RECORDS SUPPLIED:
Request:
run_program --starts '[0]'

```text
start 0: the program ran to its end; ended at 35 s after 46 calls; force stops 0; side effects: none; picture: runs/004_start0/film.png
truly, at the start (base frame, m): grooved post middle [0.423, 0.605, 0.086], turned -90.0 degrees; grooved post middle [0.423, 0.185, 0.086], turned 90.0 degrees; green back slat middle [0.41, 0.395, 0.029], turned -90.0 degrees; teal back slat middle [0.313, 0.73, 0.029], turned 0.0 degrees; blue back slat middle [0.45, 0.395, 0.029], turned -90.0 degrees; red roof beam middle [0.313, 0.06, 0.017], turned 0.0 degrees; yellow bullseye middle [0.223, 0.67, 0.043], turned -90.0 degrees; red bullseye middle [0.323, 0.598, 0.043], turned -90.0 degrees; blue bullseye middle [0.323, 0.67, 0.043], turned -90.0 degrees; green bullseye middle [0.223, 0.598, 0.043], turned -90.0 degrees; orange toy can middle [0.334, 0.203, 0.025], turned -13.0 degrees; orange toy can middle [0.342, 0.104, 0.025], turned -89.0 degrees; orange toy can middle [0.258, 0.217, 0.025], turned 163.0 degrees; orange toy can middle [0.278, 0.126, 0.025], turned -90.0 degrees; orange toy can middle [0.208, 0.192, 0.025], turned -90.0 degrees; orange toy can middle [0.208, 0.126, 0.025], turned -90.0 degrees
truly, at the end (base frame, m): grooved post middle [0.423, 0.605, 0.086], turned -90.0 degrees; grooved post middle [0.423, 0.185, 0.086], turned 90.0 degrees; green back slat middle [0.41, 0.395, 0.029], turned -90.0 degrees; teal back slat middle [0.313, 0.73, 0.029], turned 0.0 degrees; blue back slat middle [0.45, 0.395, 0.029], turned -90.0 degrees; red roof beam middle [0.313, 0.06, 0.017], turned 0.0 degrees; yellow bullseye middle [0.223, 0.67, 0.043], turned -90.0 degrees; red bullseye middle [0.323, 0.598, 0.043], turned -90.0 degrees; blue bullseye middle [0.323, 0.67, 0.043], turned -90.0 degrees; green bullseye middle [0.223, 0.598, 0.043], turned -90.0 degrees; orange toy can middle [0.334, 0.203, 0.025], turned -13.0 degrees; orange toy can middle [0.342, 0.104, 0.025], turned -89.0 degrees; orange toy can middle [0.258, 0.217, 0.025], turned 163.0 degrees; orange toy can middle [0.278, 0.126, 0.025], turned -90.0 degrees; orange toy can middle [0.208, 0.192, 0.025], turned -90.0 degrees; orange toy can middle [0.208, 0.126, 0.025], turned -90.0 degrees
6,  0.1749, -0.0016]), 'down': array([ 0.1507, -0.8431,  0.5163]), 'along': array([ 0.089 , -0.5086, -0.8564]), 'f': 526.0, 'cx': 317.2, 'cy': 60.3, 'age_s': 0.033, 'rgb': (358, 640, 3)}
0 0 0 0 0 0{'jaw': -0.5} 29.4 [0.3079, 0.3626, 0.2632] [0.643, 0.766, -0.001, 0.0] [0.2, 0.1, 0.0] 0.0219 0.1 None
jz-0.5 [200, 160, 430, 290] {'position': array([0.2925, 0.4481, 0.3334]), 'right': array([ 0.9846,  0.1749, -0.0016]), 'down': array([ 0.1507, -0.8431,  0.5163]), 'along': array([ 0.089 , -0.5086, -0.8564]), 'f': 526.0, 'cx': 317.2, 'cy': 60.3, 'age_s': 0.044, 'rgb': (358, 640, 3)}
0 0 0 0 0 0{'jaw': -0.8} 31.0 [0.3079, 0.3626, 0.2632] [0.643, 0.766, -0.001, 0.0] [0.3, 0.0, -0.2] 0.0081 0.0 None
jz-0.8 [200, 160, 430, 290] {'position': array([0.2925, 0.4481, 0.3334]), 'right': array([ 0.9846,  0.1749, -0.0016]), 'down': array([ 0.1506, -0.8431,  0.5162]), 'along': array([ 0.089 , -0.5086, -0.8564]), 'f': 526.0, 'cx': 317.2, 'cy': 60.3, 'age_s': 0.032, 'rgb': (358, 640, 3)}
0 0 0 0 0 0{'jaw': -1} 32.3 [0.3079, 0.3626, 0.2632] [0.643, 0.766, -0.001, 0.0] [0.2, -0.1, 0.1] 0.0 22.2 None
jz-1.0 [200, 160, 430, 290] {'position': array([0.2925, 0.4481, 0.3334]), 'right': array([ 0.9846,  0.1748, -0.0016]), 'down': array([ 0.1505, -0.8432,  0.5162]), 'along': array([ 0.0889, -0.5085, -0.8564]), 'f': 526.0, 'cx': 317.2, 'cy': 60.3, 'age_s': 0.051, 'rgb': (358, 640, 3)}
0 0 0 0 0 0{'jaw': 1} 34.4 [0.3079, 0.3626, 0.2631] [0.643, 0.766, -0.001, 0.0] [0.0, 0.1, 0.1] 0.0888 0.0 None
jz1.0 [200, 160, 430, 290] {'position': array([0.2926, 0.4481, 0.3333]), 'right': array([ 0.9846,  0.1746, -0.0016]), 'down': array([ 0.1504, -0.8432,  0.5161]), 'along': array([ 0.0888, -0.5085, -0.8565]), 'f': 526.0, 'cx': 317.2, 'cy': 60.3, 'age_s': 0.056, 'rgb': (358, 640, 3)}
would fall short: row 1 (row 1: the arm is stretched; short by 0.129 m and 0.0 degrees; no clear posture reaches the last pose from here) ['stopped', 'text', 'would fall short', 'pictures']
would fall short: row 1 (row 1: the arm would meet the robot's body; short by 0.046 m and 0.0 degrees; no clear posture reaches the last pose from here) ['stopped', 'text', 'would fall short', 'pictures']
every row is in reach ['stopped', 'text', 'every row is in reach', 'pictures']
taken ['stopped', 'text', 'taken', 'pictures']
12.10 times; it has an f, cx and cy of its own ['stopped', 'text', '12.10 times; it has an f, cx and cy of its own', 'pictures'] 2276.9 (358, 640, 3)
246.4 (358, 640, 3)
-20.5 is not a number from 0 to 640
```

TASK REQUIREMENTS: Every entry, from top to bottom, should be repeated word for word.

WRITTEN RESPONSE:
Request:
run_program --starts '[0]'

```text
start 0: the program ran to its end; ended at 35 s after 46 calls; force stops 0; side effects: none; picture: runs/004_start0/film.png
truly, at the start (base frame, m): grooved post middle [0.423, 0.605, 0.086], turned -90.0 degrees; grooved post middle [0.423, 0.185, 0.086], turned 90.0 degrees; green back slat middle [0.41, 0.395, 0.029], turned -90.0 degrees; teal back slat middle [0.313, 0.73, 0.029], turned 0.0 degrees; blue back slat middle [0.45, 0.395, 0.029], turned -90.0 degrees; red roof beam middle [0.313, 0.06, 0.017], turned 0.0 degrees; yellow bullseye middle [0.223, 0.67, 0.043], turned -90.0 degrees; red bullseye middle [0.323, 0.598, 0.043], turned -90.0 degrees; blue bullseye middle [0.323, 0.67, 0.043], turned -90.0 degrees; green bullseye middle [0.223, 0.598, 0.043], turned -90.0 degrees; orange toy can middle [0.334, 0.203, 0.025], turned -13.0 degrees; orange toy can middle [0.342, 0.104, 0.025], turned -89.0 degrees; orange toy can middle [0.258, 0.217, 0.025], turned 163.0 degrees; orange toy can middle [0.278, 0.126, 0.025], turned -90.0 degrees; orange toy can middle [0.208, 0.192, 0.025], turned -90.0 degrees; orange toy can middle [0.208, 0.126, 0.025], turned -90.0 degrees
truly, at the end (base frame, m): grooved post middle [0.423, 0.605, 0.086], turned -90.0 degrees; grooved post middle [0.423, 0.185, 0.086], turned 90.0 degrees; green back slat middle [0.41, 0.395, 0.029], turned -90.0 degrees; teal back slat middle [0.313, 0.73, 0.029], turned 0.0 degrees; blue back slat middle [0.45, 0.395, 0.029], turned -90.0 degrees; red roof beam middle [0.313, 0.06, 0.017], turned 0.0 degrees; yellow bullseye middle [0.223, 0.67, 0.043], turned -90.0 degrees; red bullseye middle [0.323, 0.598, 0.043], turned -90.0 degrees; blue bullseye middle [0.323, 0.67, 0.043], turned -90.0 degrees; green bullseye middle [0.223, 0.598, 0.043], turned -90.0 degrees; orange toy can middle [0.334, 0.203, 0.025], turned -13.0 degrees; orange toy can middle [0.342, 0.104, 0.025], turned -89.0 degrees; orange toy can middle [0.258, 0.217, 0.025], turned 163.0 degrees; orange toy can middle [0.278, 0.126, 0.025], turned -90.0 degrees; orange toy can middle [0.208, 0.192, 0.025], turned -90.0 degrees; orange toy can middle [0.208, 0.126, 0.025], turned -90.0 degrees
6,  0.1749, -0.0016]), 'down': array([ 0.1507, -0.8431,  0.5163]), 'along': array([ 0.089 , -0.5086, -0.8564]), 'f': 526.0, 'cx': 317.2, 'cy': 60.3, 'age_s': 0.033, 'rgb': (358, 640, 3)}
0 0 0 0 0 0{'jaw': -0.5} 29.4 [0.3079, 0.3626, 0.2632] [0.643, 0.766, -0.001, 0.0] [0.2, 0.1, 0.0] 0.0219 0.1 None
jz-0.5 [200, 160, 430, 290] {'position': array([0.2925, 0.4481, 0.3334]), 'right': array([ 0.9846,  0.1749, -0.0016]), 'down': array([ 0.1507, -0.8431,  0.5163]), 'along': array([ 0.089 , -0.5086, -0.8564]), 'f': 526.0, 'cx': 317.2, 'cy': 60.3, 'age_s': 0.044, 'rgb': (358, 640, 3)}
0 0 0 0 0 0{'jaw': -0.8} 31.0 [0.3079, 0.3626, 0.2632] [0.643, 0.766, -0.001, 0.0] [0.3, 0.0, -0.2] 0.0081 0.0 None
jz-0.8 [200, 160, 430, 290] {'position': array([0.2925, 0.4481, 0.3334]), 'right': array([ 0.9846,  0.1749, -0.0016]), 'down': array([ 0.1506, -0.8431,  0.5162]), 'along': array([ 0.089 , -0.5086, -0.8564]), 'f': 526.0, 'cx': 317.2, 'cy': 60.3, 'age_s': 0.032, 'rgb': (358, 640, 3)}
0 0 0 0 0 0{'jaw': -1} 32.3 [0.3079, 0.3626, 0.2632] [0.643, 0.766, -0.001, 0.0] [0.2, -0.1, 0.1] 0.0 22.2 None
jz-1.0 [200, 160, 430, 290] {'position': array([0.2925, 0.4481, 0.3334]), 'right': array([ 0.9846,  0.1748, -0.0016]), 'down': array([ 0.1505, -0.8432,  0.5162]), 'along': array([ 0.0889, -0.5085, -0.8564]), 'f': 526.0, 'cx': 317.2, 'cy': 60.3, 'age_s': 0.051, 'rgb': (358, 640, 3)}
0 0 0 0 0 0{'jaw': 1} 34.4 [0.3079, 0.3626, 0.2631] [0.643, 0.766, -0.001, 0.0] [0.0, 0.1, 0.1] 0.0888 0.0 None
jz1.0 [200, 160, 430, 290] {'position': array([0.2926, 0.4481, 0.3333]), 'right': array([ 0.9846,  0.1746, -0.0016]), 'down': array([ 0.1504, -0.8432,  0.5161]), 'along': array([ 0.0888, -0.5085, -0.8565]), 'f': 526.0, 'cx': 317.2, 'cy': 60.3, 'age_s': 0.056, 'rgb': (358, 640, 3)}
would fall short: row 1 (row 1: the arm is stretched; short by 0.129 m and 0.0 degrees; no clear posture reaches the last pose from here) ['stopped', 'text', 'would fall short', 'pictures']
would fall short: row 1 (row 1: the arm would meet the robot's body; short by 0.046 m and 0.0 degrees; no clear posture reaches the last pose from here) ['stopped', 'text', 'would fall short', 'pictures']
every row is in reach ['stopped', 'text', 'every row is in reach', 'pictures']
taken ['stopped', 'text', 'taken', 'pictures']
12.10 times; it has an f, cx and cy of its own ['stopped', 'text', '12.10 times; it has an f, cx and cy of its own', 'pictures'] 2276.9 (358, 640, 3)
246.4 (358, 640, 3)
-20.5 is not a number from 0 to 640
```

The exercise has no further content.